Vient Milton Friedman : on le suit, sans le dire. « La responsabilité sociale de l’entreprise est d’augmenter les profits » assène-t-il. C’est bien ce qui explique le souci des politiques actuels de réduire les charges sociales, les impôts et de chercher à simplifier la vie des entreprises, notamment dans le social, le comptable et le juridique. CICE, pérennisé avec Emmanuel Macron, lois El Komry, Pénicault et Le Maire (Pacte) déplacent des milliards en faveur des profits. Mais on ne dira pas qu’on cherche à accroître la rentabilité des entreprises françaises, pourtant plus faible que celle des concurrents, notamment allemands ! On parlera de « responsabilité sociétale de l’entreprise ». Pas de Milton Friedman donc, trop à droite avec ses shareholders, mais plutôt Edward Freeman et ses stakeholders. On les trouvera dans le rapport Senard-Notat avec « la raison d’être de l’entreprise ». Elle permet de diluer tous ces soutiens actuels au profit : pas idiot.
Et voilà les zigzags.

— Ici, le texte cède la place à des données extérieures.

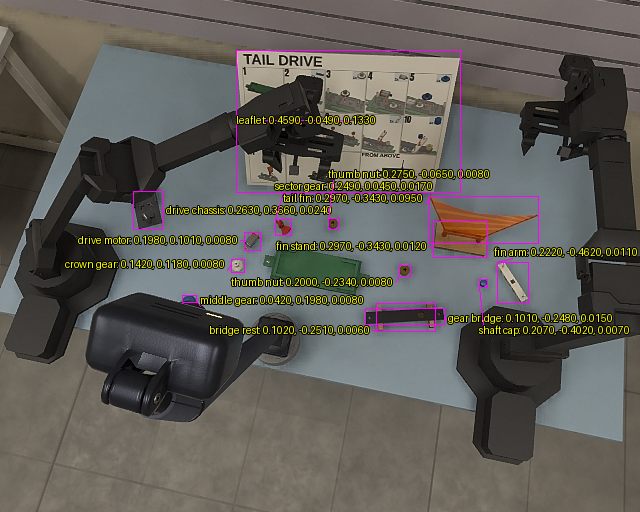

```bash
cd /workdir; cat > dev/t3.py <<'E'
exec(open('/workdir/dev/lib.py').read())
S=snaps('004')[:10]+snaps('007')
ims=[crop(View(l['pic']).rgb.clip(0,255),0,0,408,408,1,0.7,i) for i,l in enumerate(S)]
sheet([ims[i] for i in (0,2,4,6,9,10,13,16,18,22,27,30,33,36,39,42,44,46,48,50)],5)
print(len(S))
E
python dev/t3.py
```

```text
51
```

Premier : le bonneteau. Il s’est agi d’enlever au retraité « aisé » pour donner au salarié « modeste » en disant qu’on soutient ainsi l’équilibre à terme du système de retraite. Mais attention : enlever un euro est plus vivement ressenti qu’en donner un. La baisse de la consommation début 2018 l’a montré, et la baisse des sondages pro-Macron ! L’idée (ricardienne) qu’il faut se projeter dans le long terme ne doit pas être trop mise en conflit avec l’immédiateté keynésienne : elle perd.
Deuxième zigzag : différencier deux épargnes. Celle des ménages à revenu modeste doit être protégée de l’inflation pour augmenter : ce sont les 45 milliards des Livrets d’épargne populaire. 40% de la population y serait éligible (revenu inférieur à 19 468 euros, pour une part), contre un pourcentage actuel de 13%. Elle touchera 1,45% l’an net. En face, 2,8 millions de livrets A sont remplis : ils représentent 67% des encours totaux (260 milliards) et ne bougent pas. Qu’ils soient donc rémunérés à 0,75% net ! Qu’ils perdent du pouvoir d’achat s’ils restent où ils sont, sachant que tout est fait pour les inciter à financer les entreprises, cotées ou non. Ils y auront plus de rendement avec plus de risque : Harry Markovitz.
Troisième zigzag : réduire la capacité des collectivités locales de lever l’impôt, sachant qu’elles recevront de l’état les ressources pour faire leur travail, donc qu’elles seront plus contraintes dans leurs investissements et embauches. Elles ne vont pas aimer d’être seulement gestionnaires : Turgot, en 1776, s’en est aperçu.
Quatrième zigzag : éviter la contagion italienne qui fait monter les taux longs. Les responsables italiens expliquent qu’ils auront un déficit public moindre que les français, or ils s’endettent à 3.14% à 10 ans et les français à 0,81%. Pas juste ! Cherchons Kydland  et Prescott, Nobels 2004, et la théorie des anticipations rationnelles : une politique économique doit être crédible pour marcher. Il faut dire (et prouver) que la France n’est pas l’Italie !
Les grands économistes sont là. Keynes à gauche, pour soutenir les revenus des ménages pauvres et modestes, la consommation et la croissance, la cote du Président et pour cacher « les autres ». « Les autres » sont plus à droite : Ricardo pour diminuer le déficit public, réduire l’impôt des riches (l’ISF) et les pousser vers la Bourse, List pour soutenir les groupes français, Turgot pour serrer la dépense publique locale, et tous pour se différencier de l’Italie. Bien sûr, c’est lent. Au fond, ce budget n’est pas aussi keynésien qu’il le dit ! Machiavel n’est pas cité, mais il n’est pas économiste.